Gorbachev’s thinking about security was influenced by a group of progressives, outsiders to the military-industrial complex. They were academics from the institutes, people who, like Gorbachev, had been excited by the Khrushchev secret speech, but had grown fatigued by the stagnation in the Brezhnev years.19 They did not trust the military but knew of its immense power. Now they hoped to see reform rise again, and Gorbachev listened to them.
An important figure in this inner circle was Yevgeny Velikhov, an avuncular and open-minded physicist who was then deputy director of the Kurchatov Institute of Atomic Energy. As a child, Velikhov had devoured books about science. He entered Moscow State University just after Stalin died in 1953. After graduation, he joined the institute, headed by Igor Kurchatov, leader of the Soviet atomic bomb project. Velikhov was lucky to be assigned to a famous physicist, Mikhail Leontovich, who supervised theoretical research on controlled nuclear fusion and plasma physics. “The atmosphere was wonderful,” Velikhov recalled. “Plasma physics was just emerging, and we felt that we had very few rivals anywhere in the world.” Velikhov was allowed to travel, and in the summer of 1962, he visited universities in New York, Boston and Chicago, and stopped at Los Alamos. He built his own network of contacts with American scientists.20
When Velikhov became a vice president of the Academy of Sciences in 1977, he was the youngest to hold the position. His first assignment was to focus on cybernetics and computer technology in the Soviet Union, and he found they were in “very bad shape.” One day in the early 1980s, Velikhov invited Gorbachev, then a Politburo member, to his office at the academy. He recalled telling Gorbachev about the Apple computer on his desk, which he had brought from overseas. “I showed him and I said, ‘Look, this is a revolution.’” Once in power, Gorbachev continued to listen to Velikhov.

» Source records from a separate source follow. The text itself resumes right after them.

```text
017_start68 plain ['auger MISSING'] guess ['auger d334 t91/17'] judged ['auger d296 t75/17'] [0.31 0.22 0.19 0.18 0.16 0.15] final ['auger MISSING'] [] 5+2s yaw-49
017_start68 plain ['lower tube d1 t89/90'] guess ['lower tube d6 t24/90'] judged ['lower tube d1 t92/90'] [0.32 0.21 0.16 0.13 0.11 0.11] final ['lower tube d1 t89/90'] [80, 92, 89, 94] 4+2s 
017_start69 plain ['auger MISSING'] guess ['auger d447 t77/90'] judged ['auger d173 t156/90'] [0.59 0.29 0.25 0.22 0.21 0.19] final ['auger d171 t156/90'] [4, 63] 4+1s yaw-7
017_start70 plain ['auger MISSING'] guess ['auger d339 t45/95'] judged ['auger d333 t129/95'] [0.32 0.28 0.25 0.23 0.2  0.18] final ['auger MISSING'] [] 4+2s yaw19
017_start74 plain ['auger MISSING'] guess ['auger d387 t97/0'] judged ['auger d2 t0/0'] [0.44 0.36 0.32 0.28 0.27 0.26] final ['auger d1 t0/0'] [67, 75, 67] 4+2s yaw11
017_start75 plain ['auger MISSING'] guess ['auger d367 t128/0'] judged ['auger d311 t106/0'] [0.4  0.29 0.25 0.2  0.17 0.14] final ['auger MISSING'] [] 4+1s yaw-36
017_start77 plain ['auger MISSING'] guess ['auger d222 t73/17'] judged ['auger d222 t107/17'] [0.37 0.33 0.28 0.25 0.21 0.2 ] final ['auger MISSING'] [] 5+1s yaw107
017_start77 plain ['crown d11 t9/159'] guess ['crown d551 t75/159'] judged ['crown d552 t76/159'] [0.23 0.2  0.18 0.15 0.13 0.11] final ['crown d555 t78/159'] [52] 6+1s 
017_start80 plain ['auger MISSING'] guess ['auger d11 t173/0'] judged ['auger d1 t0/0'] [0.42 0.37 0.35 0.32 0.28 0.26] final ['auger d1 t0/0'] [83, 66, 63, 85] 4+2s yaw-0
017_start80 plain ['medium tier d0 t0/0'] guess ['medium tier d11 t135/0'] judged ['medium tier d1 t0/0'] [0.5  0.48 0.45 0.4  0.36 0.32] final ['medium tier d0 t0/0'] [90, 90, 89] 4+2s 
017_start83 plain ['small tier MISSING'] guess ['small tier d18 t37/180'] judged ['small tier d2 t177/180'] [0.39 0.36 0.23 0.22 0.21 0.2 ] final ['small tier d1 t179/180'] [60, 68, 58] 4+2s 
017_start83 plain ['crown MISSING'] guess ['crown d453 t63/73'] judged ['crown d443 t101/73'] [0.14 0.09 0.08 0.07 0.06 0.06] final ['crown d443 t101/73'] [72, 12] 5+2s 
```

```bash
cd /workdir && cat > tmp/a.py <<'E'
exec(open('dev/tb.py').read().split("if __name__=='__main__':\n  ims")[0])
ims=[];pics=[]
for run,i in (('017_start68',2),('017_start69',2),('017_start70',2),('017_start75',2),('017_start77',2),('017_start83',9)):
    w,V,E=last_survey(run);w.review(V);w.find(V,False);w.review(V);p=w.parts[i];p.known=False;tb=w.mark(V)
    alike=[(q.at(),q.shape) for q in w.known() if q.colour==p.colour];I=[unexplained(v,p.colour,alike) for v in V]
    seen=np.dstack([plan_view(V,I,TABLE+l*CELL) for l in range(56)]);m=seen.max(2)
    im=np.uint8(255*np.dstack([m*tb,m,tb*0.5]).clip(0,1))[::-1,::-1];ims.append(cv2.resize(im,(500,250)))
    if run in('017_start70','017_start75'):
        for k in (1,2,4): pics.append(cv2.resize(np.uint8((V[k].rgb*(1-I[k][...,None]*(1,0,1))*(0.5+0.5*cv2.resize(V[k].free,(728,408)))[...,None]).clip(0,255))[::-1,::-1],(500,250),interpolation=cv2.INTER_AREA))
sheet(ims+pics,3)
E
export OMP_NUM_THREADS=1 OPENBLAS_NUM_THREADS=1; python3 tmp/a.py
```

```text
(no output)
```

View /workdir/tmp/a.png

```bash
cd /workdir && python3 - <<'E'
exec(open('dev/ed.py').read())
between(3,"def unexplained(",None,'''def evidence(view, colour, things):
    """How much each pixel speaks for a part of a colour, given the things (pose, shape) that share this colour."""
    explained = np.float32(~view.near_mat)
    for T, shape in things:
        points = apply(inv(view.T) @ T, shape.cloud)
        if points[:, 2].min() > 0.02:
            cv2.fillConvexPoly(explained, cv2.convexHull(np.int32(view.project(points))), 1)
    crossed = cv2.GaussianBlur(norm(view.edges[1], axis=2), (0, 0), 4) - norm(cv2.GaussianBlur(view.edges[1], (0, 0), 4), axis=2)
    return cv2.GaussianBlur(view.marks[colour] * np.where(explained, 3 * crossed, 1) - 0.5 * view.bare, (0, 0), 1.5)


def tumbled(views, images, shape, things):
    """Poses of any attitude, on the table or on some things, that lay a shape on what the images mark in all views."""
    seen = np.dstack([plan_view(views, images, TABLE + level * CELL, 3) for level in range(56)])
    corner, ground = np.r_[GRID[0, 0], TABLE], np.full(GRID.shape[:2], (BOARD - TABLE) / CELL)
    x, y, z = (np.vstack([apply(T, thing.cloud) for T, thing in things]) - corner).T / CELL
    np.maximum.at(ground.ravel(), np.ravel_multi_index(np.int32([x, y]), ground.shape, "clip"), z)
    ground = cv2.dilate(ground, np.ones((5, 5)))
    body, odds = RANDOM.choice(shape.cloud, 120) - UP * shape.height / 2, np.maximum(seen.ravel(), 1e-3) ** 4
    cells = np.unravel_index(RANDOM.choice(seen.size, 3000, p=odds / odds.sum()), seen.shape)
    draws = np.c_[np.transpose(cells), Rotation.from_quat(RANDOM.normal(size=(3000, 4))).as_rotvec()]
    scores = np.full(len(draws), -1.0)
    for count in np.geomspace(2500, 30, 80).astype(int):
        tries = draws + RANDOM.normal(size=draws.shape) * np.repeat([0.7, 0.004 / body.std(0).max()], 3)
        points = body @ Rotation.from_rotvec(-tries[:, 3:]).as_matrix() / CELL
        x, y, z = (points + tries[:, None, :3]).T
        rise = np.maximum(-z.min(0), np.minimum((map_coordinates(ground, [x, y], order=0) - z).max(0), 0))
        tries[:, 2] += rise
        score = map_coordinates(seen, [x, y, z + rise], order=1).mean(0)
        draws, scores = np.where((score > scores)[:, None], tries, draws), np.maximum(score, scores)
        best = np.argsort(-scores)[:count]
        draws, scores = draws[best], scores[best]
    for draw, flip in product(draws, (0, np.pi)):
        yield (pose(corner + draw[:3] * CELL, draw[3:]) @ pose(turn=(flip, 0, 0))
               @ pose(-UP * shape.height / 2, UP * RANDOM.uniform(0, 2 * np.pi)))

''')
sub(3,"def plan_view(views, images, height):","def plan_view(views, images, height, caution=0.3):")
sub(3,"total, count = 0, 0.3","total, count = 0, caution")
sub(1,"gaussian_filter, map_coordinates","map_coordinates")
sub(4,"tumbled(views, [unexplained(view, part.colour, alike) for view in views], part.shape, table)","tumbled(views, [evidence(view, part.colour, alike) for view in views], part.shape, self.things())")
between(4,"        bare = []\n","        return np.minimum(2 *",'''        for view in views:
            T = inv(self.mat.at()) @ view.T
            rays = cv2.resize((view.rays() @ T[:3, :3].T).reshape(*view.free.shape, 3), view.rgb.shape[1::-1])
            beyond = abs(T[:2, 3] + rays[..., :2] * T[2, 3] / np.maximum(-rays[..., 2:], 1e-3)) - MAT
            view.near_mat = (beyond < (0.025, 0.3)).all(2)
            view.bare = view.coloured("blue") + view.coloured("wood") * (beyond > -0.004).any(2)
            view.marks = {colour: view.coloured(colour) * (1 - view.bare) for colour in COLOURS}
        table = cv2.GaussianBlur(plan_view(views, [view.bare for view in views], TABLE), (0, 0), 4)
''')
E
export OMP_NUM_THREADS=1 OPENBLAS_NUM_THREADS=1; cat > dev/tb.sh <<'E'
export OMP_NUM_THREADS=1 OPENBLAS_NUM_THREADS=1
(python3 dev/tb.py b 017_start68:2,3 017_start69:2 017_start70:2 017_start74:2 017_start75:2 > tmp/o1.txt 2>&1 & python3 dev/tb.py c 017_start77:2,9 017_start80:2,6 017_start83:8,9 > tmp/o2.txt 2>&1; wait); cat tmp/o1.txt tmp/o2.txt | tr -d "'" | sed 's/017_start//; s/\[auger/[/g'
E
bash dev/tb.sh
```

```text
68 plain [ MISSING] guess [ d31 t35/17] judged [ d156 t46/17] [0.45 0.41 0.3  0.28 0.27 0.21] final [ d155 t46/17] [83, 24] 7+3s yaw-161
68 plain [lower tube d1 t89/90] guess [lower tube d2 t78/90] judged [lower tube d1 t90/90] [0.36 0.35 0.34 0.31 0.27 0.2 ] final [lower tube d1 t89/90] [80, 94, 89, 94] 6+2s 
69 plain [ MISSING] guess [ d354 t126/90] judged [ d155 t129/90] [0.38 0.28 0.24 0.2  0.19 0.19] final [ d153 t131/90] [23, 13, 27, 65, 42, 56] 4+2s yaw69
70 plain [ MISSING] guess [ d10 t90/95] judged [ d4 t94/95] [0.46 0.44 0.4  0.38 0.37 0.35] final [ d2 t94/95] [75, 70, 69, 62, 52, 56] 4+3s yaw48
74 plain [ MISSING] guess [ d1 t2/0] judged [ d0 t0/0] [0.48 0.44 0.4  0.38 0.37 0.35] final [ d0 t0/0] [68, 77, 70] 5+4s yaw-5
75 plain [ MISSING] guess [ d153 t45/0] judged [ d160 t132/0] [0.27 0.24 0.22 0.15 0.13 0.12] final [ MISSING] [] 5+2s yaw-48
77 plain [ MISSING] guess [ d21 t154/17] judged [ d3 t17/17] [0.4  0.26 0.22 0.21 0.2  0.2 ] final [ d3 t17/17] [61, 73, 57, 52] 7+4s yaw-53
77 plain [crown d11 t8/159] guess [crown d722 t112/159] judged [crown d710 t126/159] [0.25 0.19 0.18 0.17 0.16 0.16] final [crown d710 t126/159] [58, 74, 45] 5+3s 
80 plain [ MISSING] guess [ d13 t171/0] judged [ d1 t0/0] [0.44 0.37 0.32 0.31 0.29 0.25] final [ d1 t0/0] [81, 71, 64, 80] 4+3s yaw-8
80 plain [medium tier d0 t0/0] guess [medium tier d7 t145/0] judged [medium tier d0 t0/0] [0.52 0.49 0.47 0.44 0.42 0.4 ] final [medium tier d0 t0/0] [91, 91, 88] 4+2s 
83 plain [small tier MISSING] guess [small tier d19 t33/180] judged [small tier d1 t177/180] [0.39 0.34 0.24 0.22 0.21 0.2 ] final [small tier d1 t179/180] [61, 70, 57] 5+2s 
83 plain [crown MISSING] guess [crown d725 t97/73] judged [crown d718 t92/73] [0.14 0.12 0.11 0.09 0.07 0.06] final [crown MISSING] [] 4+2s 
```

Others in Gorbachev’s circle were Yakovlev, the reformist thinker who walked with Gorbachev in the orchard in Canada in 1983 and was now at the Institute of World Economy and International Relations, and Georgi Arbatov, director of the Institute for the Study of the U.S.A. and Canada, who was a critical channel of ideas and information for Gorbachev in the early years.
Gorbachev was desperate for real information, cutting through the mountains of artificial data. “We especially need objective information, showing not what we would like to see but what really is,” Gorbachev appealed to the Politburo.21 Georgi Shakhnazarov said the military tried to manipulate the leadership. “They reported to the leadership one thing, while thinking and doing something totally different,” he said. “It was a cat and mouse game.”22
In Afghanistan, the military was sinking deeper and deeper into a losing quagmire. In Gorbachev’s first months, angry letters flooded into the Central Committee from around the country decrying the war. In April 1985, Reagan wrote to Gorbachev, “Isn’t it long overdue to reach a political resolution of this tragic affair?” Just weeks before he wrote this, Reagan signed a classified order, National Security Decision Directive 166, which provided the legal basis for a massive escalation of the CIA’s war against the Soviets in Afghanistan, setting a new and more ambitious goal. Instead of just supporting resistance to the Red Army, now the CIA decided to push the Soviets out.23 Arbatov gave Gorbachev a memo that included far-reaching ideas, including that “we must cease with Afghanistan.” On June 19, 1985, Gorbachev called Arbatov to the Kremlin and told him Afghanistan was a “paramount issue” for him.24 In August, Soviet soldiers revolted on a train headed to Afghanistan; they did not want to be shipped off to a war where ten soldiers were killed every day. Gorbachev began planning a retreat, but it took years.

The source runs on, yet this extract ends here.